Suriname’s Bouterse on track for second presidential term

PARAMARIBO, (Reuters) – Suriname’s President Desi Bouterse, a former military ruler convicted of drug trafficking in the Netherlands, looked on course for a second term after his party won a slim majority in parliamentary elections, according to the first results today.

Based on an unofficial but widely accepted preliminary tally of votes around the South American nation, Bouterse’s National Democratic Party won 26 or 27 seats in the 51-member assembly.

“The NDP has won the elections,” said Bouterse’s campaign leader, Ramon Abrahams.

The opposition coalition, on track to win 17 or 18 seats, accepted defeat.

“We did not make it. That is a disappointment. The voters have spoken and we have to respect that,” said Chandrikapersad Santokhi, a former justice minister and police commissioner who leads the V7 opposition coalition and was Bouterse’s main rival.

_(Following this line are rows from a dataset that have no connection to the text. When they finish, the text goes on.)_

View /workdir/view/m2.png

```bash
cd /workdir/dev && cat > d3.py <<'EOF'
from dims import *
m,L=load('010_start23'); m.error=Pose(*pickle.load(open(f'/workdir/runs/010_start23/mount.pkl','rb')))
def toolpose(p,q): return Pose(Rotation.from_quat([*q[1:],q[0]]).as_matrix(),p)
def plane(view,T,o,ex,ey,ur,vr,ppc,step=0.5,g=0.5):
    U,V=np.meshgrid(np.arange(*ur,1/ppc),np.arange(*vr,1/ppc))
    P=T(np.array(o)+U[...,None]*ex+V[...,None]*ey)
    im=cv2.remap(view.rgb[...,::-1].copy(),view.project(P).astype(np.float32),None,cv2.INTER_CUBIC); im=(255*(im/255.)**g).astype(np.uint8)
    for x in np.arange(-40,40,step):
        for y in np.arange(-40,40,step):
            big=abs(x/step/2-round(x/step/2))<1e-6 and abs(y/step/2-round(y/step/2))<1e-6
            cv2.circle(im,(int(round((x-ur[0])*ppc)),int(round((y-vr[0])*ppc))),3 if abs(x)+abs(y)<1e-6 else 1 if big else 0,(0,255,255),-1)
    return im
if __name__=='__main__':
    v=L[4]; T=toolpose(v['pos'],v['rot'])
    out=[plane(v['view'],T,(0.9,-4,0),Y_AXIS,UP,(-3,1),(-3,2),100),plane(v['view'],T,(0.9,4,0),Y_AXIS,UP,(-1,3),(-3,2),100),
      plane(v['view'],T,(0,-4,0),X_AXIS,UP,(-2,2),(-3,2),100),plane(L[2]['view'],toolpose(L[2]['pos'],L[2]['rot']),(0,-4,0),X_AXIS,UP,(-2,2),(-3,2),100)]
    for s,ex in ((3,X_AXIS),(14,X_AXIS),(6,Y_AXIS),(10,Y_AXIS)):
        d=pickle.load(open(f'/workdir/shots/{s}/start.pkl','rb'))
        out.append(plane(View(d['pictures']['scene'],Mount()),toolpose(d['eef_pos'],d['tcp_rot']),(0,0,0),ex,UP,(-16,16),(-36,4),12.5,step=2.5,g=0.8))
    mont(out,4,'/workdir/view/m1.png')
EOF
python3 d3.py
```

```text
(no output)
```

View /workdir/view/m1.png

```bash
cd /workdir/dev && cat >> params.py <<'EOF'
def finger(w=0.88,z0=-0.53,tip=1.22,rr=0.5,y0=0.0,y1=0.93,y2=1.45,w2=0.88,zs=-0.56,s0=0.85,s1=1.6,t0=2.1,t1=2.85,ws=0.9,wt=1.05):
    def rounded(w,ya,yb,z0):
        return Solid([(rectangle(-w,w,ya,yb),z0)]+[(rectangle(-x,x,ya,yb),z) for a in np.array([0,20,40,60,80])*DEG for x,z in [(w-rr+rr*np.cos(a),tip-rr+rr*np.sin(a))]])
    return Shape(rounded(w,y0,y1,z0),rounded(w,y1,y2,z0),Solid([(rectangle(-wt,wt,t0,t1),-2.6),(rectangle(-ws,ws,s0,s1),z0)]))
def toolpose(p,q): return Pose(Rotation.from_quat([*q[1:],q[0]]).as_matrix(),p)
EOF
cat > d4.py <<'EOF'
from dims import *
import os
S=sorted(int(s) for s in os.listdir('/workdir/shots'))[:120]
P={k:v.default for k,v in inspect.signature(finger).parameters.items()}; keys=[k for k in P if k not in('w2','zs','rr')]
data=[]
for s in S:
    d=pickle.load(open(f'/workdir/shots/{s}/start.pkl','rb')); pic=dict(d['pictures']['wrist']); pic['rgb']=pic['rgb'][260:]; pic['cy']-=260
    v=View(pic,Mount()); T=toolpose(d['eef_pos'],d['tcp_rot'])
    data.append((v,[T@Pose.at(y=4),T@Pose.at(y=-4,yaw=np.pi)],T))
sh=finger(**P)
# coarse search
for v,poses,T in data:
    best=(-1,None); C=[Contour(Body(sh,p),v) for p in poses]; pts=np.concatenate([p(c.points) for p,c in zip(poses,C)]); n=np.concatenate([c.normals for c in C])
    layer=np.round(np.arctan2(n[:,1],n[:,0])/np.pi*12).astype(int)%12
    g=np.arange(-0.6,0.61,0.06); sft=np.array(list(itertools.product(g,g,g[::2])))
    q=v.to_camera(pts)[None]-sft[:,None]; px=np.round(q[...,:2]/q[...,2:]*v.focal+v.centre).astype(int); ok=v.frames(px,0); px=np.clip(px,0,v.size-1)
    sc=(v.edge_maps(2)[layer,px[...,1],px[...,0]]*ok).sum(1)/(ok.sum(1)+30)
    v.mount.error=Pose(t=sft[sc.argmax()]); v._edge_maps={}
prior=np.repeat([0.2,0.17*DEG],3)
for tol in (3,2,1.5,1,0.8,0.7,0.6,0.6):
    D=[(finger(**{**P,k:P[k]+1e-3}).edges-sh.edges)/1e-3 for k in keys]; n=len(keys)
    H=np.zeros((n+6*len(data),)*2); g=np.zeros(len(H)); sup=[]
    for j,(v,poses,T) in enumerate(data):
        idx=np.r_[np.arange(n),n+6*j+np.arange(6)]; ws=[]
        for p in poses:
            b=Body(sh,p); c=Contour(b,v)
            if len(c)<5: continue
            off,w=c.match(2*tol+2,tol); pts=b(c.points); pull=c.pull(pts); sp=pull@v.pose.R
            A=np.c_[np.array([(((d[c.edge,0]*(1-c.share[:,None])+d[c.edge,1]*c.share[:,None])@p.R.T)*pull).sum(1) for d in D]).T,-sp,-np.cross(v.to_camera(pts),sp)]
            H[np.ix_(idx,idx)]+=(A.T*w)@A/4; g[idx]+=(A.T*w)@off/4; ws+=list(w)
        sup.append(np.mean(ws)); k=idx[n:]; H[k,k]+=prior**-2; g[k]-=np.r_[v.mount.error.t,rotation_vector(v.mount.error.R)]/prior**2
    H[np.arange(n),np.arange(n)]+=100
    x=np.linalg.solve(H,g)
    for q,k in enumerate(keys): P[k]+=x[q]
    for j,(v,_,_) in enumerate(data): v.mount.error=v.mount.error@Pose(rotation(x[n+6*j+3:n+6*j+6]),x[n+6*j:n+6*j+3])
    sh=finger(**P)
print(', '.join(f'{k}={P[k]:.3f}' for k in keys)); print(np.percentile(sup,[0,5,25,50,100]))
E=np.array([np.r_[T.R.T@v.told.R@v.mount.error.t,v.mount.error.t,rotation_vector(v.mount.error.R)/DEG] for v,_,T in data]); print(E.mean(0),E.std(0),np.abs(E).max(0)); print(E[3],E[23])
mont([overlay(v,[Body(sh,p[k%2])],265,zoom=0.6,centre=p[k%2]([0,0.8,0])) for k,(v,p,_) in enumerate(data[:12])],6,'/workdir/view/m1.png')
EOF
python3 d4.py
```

Although Bouterse, 69, needs a two-thirds majority in parliament to guarantee a second five-year term, he seemed likely to get that via allies or a separate mechanism whereby a special expanded assembly votes for president.

That process, however, could take months.

The local election board was due to give final formal results of Monday’s election within one or two weeks.

Convicted in absentia of drug trafficking by a court in the Netherlands in 1999, Bouterse always has denied wrongdoing.

He had also faced prosecution for the execution of 15 opponents in 1982 during his military rule, but the National Assembly passed an amnesty law in 2012 that gave him immunity. Santokhi, then police commissioner, had led the probe.

Bouterse’s son, Dino, was sentenced in March to 16-1/4 years in prison, after pleading guilty last August to U.S. charges that he tried to offer a base to the Lebanese paramilitary group Hezbollah.

Bouterse, a former sergeant who took part in two coups in 1980 and 1990, said Suriname’s 550,000 people had benefited economically in the last five years. But opponents accuse his government of cronyism and corruption.